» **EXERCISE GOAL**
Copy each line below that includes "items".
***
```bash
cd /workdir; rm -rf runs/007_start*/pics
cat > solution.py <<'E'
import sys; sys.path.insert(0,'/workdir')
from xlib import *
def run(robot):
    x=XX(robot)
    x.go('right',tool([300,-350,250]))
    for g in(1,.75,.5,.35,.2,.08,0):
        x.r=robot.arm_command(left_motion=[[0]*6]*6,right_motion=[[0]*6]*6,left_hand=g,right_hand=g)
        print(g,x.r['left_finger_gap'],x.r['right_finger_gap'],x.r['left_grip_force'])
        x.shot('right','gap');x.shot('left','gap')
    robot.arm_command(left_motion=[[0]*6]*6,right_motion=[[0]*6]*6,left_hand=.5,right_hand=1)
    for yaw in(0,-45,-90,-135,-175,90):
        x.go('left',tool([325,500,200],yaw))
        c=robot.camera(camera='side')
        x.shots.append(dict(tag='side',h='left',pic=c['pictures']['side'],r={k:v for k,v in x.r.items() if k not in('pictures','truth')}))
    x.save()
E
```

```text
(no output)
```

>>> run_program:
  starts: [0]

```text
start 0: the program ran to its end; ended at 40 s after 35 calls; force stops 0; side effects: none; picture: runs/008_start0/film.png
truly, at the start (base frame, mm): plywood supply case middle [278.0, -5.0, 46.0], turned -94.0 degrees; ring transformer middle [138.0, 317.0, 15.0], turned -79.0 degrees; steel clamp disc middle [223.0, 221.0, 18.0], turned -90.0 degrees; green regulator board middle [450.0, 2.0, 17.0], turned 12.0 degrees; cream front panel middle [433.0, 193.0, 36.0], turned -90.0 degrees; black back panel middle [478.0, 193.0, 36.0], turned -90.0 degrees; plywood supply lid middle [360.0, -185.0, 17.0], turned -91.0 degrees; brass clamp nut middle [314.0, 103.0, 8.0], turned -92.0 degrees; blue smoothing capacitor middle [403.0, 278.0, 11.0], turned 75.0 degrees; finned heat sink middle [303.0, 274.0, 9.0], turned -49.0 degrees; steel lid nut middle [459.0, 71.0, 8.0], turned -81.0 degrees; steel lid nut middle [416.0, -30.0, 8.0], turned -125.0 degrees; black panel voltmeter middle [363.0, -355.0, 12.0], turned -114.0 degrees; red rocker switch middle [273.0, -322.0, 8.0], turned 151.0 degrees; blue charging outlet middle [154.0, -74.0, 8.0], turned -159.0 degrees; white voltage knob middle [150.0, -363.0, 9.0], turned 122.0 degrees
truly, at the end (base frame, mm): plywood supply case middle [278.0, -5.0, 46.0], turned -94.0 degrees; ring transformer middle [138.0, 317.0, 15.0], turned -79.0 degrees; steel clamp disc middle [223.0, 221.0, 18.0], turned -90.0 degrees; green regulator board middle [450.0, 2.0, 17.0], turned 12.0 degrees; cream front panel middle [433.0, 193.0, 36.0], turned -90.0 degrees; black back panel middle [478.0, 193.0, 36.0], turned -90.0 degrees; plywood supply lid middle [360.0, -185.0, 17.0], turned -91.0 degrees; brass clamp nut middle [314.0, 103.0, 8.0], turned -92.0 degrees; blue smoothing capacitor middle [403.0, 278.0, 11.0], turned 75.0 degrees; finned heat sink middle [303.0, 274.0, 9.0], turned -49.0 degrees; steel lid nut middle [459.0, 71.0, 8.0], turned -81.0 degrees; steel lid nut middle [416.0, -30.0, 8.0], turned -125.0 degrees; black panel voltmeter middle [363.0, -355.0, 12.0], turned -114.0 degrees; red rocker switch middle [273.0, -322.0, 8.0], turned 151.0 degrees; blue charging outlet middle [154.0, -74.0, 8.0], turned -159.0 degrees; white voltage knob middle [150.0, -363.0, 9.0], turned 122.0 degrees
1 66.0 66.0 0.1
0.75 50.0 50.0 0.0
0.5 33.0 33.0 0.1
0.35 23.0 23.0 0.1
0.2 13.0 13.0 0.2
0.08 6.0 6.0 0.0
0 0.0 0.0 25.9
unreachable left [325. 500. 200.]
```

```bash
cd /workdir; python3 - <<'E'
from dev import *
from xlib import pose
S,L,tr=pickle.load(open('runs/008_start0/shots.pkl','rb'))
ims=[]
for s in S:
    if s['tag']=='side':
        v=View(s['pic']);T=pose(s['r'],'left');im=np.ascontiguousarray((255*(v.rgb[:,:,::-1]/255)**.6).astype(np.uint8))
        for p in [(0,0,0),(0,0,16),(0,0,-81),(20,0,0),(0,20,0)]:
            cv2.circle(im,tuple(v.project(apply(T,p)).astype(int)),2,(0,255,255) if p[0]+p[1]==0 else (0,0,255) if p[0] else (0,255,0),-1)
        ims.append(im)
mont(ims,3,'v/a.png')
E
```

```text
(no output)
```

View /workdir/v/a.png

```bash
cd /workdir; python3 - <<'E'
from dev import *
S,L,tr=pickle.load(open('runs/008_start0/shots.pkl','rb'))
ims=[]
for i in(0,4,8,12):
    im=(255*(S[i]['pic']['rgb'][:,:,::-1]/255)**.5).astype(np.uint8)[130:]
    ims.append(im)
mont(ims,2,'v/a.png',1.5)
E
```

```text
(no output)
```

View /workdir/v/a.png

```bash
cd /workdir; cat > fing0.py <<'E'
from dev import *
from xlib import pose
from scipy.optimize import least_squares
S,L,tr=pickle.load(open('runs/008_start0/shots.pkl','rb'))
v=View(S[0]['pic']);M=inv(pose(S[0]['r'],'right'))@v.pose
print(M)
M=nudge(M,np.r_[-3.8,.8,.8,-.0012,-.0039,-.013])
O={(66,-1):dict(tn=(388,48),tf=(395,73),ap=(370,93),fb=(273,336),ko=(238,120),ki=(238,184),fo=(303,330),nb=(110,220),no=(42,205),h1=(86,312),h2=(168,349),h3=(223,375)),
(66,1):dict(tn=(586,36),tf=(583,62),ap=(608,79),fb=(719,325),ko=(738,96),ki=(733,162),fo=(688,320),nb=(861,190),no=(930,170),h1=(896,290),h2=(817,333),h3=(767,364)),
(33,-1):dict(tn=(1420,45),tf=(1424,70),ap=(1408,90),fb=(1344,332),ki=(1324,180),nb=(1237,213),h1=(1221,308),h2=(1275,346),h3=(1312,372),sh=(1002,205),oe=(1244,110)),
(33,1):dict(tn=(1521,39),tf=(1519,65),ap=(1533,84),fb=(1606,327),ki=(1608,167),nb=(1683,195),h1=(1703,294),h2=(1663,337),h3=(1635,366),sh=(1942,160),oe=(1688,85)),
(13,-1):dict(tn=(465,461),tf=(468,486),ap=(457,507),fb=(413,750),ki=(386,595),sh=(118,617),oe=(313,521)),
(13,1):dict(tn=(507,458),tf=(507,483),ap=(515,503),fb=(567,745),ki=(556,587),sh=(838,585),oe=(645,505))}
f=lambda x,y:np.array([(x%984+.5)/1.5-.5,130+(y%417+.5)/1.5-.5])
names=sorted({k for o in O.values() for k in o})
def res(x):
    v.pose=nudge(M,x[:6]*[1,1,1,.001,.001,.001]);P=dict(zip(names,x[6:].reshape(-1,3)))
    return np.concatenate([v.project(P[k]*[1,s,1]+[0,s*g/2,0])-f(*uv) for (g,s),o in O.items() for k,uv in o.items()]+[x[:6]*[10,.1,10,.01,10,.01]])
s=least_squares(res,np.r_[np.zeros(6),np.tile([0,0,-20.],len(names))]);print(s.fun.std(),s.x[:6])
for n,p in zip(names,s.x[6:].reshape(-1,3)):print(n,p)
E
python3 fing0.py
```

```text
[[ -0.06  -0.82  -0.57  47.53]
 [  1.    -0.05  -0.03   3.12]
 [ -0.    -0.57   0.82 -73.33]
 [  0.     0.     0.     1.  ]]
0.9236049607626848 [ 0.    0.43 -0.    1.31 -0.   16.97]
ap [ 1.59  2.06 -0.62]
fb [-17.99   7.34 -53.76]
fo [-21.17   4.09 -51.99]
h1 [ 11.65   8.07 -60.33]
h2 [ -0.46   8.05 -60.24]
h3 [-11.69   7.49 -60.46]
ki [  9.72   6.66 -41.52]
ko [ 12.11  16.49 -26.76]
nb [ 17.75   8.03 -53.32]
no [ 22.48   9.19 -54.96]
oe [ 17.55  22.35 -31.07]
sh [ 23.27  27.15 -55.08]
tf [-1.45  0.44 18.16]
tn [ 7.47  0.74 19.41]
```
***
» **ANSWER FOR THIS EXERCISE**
        x.shots.append(dict(tag='side',h='left',pic=c['pictures']['side'],r={k:v for k,v in x.r.items() if k not in('pictures','truth')}))
    return np.concatenate([v.project(P[k]*[1,s,1]+[0,s*g/2,0])-f(*uv) for (g,s),o in O.items() for k,uv in o.items()]+[x[:6]*[10,.1,10,.01,10,.01]])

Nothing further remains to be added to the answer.